Terapi oksigen non-invasif yang baru-baru ini dikembangkan adalah High Flow
Nasal Cannule (HFNC). Terapi oksigen ini dapat memberikan oksigen yang
dihangatkan dan lembab melalui nasal kanul, serta laju aliran oksigen yang dapat
diprediksi (60 L/mnt) dan FiO2 (naik hingga 100%). Dalam terapi HFNC, aliran yang
tinggi juga menghasilkan tekanan positif di dalam rongga nasofaring dan rongga
dada.10 yang akan mengurangi obstruksi jalan napas dan meningkatkan volume akhir
ekspirasi paru. Karena potensinya untuk meningkatkan oksigenasi dan ventilasi,
HFNC telah diterapkan di banyak situasi klinis untuk mencegah hipoksemia, seperti:
dalam intubasi, sedasi ringan selama bronkoskopi dan beberapa perawatan gigi di
bawah sedasi intravena. Selain itu, beberapa penelitian randomized controlled trial
secara acak telah menunjukkan bahwa HFNC juga bisa mengurangi risiko
hipoksemia selama sedasi endoskopi saluran cerna pencernaan.11,12 Penelitian lainnya
yang berasal dari kim et al. yang menunjukan pemberian nasal kanul standar tidak
cukup memenuhi kebutuhan oksigen pada pasien dengan sedasi dalam pada proses
ERCP (endoscopic retrograde cholangiopancreatography) karena hanya memberi
FiO2 kurang dari 0,4 dan menyebabkan pasien merasa tidak nyaman serta perdarahan
hidung. Peneltian dari kim et al juga menyimpulkan bahwa HFNC memberikan
oksigenisasi yang adekuat pada proses endoskopi saluran cerna.12

Berdasarkan uraian latar belakang diatas, dapat dirumuskan bahwa endoskopi


saluran cerna berisiko menyebabkan keadaan hipoksemia dan mencipkan keadaan
desaturasi salah satunya akibat penggunaan obat-obatan sedative. Hipoksemia
merupakan salah satu komplikasi tersering selama proses endoskopi yaitu SaO2
<90% pada 40 % kasus endoskopi saluran cerna atas pada penelitian yang dilakukan
oleh Freeman, et al. Selain penelitian-penelitian sebelumnya yang menunjukan terapi
oksigen dengan HFNC dapat mengurangi kejadian hipoksemia dan desaturasi, belum
ada penelitian yang membandingkan efektivas pemberian nasal kanul standar dengan
High Flow Nasal Cannule (HFNC) di Rumah Sakit Umum Pusat (RSUP) Dr.

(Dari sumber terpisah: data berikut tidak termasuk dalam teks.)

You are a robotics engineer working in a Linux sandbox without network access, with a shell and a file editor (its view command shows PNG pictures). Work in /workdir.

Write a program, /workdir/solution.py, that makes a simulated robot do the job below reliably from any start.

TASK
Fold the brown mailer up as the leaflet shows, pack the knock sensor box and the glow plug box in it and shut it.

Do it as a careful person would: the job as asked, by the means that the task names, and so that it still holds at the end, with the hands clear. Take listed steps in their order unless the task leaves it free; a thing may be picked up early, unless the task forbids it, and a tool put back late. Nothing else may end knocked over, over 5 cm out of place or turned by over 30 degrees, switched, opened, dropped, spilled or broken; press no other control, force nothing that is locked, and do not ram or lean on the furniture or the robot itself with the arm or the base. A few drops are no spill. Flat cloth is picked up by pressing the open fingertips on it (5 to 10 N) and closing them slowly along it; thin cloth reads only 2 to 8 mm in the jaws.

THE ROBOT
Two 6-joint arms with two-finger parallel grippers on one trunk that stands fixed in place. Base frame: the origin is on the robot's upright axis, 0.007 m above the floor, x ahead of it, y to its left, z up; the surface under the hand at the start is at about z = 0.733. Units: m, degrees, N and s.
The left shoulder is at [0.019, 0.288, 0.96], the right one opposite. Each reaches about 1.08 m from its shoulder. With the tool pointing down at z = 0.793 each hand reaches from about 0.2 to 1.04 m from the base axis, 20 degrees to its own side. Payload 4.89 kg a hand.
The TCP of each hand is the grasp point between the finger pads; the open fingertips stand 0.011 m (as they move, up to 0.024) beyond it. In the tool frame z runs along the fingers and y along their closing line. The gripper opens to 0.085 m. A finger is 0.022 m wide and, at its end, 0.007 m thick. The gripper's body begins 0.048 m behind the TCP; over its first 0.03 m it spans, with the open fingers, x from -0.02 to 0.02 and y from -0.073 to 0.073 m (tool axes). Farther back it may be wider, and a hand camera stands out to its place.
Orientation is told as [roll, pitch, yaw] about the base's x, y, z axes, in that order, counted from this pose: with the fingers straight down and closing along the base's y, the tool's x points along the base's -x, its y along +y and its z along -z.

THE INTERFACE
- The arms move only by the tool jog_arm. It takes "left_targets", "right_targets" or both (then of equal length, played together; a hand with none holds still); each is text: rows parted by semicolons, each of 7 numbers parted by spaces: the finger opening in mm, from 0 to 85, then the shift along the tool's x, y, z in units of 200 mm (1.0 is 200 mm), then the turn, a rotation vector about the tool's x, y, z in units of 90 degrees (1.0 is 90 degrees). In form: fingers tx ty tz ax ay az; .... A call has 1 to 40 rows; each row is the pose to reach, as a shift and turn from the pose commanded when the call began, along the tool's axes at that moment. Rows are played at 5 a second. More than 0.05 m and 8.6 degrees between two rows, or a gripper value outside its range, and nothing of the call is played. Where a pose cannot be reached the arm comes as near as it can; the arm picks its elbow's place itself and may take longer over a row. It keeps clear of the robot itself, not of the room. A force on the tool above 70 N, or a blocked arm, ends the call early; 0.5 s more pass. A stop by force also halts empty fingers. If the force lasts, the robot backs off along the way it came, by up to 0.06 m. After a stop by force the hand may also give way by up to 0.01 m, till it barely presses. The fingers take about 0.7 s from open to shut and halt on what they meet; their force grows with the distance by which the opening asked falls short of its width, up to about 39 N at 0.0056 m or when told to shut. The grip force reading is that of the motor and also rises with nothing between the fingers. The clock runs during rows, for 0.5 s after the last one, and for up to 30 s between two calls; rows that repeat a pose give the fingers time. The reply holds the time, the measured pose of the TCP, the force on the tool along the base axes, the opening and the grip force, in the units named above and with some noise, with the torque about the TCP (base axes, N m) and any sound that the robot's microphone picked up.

Hasan
Sadikin Bandung, sehingga penulis ingin mengetahui Perbandingan pemberian nasal
kanul standar dengan High Flow Nasal Cannule (HFNC) terhadap kejadian
desaturasi pada pasien yang menjalani Endoskopi saluran cerna di Rumah Sakit
Umum Pusat (RSUP) Dr. Hasan Sadikin Bandung.
1.2 Rumusan Masalah
1. Bagaimana efektivitas pemberian nasal kanul standar dengan kejadian
desaturase pada pasien yang menjalani endoskopi saluran cerna atas?
2. Bagaimana efektivitas pemberian High Flow Nasal Cannule (HFNC) dengan
kejadian desaturase pada pasien yang menjalani endoskopi saluran cerna atas?
3. Bagaimana perbandingan pemberian nasal kanul standar dengan High Flow
Nasal Cannule (HFNC) terhadap kejadian desaturase pada pasien yang
menjalani Endoskopi saluran cerna atas?

1.3 Tujuan Penelitian

Adapun tujuan penelitian ini adalah:

1. Mengetahui efektivitas pemberian nasal kanul standar dengan kejadian


desaturasi pada pasien yang menjalani endoskopi saluran cerna atas?
2. Mengetahui efektivitas pemberian High Flow Nasal Cannule (HFNC) dengan
kejadian desaturase pada pasien yang menjalani endoskopi saluran cerna atas?
3. Menilai perbandingan pemberian nasal kanul standar dengan High Flow
Nasal Cannule (HFNC) terhadap kejadian desaturase pada pasien yang
menjalani Endoskopi saluran cerna atas.

1.4 Kegunaan Penelitian


1.4.1 Kegunaan Ilmiah

Penelitian ini diharapkan dapat memberikan kontribusi terhadap ilmu pengetahuan


yaitu informasi mengenai pemberian pemberian nasal kanul standar dengan High
Flow Nasal Cannule (HFNC) terhadap kejadian desaturase pada pasien yang
menjalani Endoskopi saluran cerna atas.
1.4.2 Kegunaan Praktis

1.4.2.1 Kegunaan Bagi Rumah Sakit


Hasil penelitian ini diharapkan dapat memberikan masukan dan dasar
pertimbangan kepada RSUP Dr. Hasan Sadikin Bandung untuk menerapkan
pemberian Flow Nasal Cannule (HFNC) terhadap kejadian desaturasi pada pasien
yang menjalani Endoskopi saluran cerna atas.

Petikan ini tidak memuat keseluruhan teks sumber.